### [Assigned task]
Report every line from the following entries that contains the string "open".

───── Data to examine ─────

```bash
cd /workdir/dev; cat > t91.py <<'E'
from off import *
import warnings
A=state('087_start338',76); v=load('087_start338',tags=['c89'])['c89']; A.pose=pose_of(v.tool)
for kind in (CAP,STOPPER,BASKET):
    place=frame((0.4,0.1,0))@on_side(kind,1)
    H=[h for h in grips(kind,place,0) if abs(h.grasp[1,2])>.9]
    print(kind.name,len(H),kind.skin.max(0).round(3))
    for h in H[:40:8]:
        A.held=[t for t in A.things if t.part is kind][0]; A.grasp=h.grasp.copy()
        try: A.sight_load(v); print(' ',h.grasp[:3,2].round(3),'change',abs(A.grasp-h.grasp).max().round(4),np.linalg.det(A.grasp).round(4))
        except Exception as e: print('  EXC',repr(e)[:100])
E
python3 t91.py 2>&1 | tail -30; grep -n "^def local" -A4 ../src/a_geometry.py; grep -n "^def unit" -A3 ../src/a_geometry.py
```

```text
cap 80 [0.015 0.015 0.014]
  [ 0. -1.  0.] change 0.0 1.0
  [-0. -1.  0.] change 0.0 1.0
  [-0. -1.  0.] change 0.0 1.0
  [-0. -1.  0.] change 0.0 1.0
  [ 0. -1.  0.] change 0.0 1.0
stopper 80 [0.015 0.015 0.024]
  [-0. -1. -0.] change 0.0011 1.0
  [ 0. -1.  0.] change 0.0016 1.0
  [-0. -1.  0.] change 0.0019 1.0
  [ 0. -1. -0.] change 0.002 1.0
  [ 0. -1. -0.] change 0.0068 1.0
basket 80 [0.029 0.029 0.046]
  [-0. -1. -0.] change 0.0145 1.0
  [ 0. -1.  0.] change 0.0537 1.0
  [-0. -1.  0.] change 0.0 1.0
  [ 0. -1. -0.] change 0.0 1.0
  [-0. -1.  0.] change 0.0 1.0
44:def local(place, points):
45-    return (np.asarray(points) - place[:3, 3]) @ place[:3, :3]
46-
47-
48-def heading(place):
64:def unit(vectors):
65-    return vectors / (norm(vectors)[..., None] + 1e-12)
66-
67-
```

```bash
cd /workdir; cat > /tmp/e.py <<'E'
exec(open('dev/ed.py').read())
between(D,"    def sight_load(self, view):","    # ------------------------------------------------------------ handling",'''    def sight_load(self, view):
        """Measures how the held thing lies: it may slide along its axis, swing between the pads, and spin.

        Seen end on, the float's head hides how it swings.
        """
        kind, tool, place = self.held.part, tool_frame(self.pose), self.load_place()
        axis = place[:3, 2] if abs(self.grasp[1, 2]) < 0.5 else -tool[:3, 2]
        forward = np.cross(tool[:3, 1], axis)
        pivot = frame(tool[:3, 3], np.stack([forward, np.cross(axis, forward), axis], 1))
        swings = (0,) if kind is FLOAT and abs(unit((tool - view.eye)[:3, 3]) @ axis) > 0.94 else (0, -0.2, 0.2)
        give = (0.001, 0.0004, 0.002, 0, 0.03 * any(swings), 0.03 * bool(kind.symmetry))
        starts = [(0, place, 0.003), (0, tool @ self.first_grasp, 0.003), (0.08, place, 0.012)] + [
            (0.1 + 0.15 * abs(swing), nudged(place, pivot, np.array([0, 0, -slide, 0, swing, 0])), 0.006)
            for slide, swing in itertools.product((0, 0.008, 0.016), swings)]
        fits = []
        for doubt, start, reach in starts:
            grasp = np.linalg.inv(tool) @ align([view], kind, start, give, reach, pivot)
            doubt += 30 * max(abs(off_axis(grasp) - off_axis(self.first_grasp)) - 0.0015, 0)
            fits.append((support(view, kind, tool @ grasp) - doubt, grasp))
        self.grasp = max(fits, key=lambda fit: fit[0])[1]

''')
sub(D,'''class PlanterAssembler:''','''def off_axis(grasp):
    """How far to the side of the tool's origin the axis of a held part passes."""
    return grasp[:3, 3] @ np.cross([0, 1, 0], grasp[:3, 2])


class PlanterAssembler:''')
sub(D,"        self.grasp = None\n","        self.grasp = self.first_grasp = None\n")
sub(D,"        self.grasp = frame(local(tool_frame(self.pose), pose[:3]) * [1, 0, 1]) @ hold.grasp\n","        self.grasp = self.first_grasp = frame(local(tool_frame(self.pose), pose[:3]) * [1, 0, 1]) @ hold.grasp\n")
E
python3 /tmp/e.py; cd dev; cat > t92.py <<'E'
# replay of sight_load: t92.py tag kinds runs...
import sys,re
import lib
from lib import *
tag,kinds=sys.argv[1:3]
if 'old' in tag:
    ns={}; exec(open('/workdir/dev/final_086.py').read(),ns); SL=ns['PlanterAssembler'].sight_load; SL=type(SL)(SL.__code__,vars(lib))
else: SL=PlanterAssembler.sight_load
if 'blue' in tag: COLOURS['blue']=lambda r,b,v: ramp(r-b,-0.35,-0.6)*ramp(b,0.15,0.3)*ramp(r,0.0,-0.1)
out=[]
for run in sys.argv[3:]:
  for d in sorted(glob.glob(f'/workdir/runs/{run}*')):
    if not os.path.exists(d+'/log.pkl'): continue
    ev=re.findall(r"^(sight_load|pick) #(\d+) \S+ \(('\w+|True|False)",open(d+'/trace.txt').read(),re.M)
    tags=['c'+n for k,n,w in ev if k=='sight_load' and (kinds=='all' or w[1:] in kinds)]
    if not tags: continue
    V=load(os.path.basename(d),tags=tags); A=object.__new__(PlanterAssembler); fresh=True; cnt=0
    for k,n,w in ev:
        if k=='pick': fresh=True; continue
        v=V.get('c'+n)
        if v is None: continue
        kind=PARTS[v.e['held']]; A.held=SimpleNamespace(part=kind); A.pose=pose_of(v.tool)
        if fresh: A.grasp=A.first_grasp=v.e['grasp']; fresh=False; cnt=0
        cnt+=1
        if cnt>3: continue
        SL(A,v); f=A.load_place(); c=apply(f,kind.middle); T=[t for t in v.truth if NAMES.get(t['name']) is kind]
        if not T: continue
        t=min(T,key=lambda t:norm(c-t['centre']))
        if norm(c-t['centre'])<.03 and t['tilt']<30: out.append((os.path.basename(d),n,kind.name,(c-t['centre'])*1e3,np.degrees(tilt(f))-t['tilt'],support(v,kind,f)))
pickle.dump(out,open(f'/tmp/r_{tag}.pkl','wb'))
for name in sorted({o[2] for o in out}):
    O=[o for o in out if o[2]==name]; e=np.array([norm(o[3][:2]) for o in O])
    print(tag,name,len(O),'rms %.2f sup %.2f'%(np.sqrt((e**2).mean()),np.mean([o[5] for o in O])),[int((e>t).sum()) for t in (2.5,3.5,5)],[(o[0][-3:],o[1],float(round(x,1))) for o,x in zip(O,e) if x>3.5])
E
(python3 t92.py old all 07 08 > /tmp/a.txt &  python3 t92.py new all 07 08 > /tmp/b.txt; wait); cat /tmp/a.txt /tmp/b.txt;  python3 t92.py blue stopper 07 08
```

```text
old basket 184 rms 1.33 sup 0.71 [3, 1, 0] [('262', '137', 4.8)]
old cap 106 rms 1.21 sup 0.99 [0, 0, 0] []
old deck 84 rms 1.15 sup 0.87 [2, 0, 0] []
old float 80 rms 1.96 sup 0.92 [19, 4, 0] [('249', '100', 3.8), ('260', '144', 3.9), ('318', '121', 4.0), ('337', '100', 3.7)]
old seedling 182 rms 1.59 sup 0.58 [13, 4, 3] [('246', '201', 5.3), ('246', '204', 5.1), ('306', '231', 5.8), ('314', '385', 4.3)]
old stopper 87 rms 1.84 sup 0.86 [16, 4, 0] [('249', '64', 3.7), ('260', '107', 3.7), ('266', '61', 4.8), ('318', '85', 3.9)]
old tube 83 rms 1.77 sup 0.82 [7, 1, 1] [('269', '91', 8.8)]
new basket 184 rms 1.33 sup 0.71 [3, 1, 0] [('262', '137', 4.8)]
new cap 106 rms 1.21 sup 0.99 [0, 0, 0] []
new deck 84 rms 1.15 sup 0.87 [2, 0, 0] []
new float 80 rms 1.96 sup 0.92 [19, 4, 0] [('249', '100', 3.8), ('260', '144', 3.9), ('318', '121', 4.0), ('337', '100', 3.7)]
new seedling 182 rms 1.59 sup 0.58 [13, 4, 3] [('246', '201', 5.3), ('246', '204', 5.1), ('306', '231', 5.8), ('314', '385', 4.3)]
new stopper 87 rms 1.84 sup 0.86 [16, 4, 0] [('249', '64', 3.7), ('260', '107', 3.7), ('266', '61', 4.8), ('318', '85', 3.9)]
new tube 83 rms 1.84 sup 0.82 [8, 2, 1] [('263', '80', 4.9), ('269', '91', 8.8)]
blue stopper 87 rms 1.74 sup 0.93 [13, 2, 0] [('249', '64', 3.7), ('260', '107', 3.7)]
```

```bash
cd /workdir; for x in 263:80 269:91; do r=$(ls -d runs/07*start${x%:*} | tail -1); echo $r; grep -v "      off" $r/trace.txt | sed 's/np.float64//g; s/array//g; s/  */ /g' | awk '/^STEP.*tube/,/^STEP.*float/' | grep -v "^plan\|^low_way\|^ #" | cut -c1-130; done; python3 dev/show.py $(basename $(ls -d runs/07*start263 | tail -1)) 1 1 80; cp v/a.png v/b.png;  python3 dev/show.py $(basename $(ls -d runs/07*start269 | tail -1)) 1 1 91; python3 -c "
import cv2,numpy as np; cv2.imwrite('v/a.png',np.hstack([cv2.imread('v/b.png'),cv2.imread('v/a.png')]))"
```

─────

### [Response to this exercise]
exec(open('dev/ed.py').read())
    ns={}; exec(open('/workdir/dev/final_086.py').read(),ns); SL=ns['PlanterAssembler'].sight_load; SL=type(SL)(SL.__code__,vars(lib))
    ev=re.findall(r"^(sight_load|pick) #(\d+) \S+ \(('\w+|True|False)",open(d+'/trace.txt').read(),re.M)
pickle.dump(out,open(f'/tmp/r_{tag}.pkl','wb'))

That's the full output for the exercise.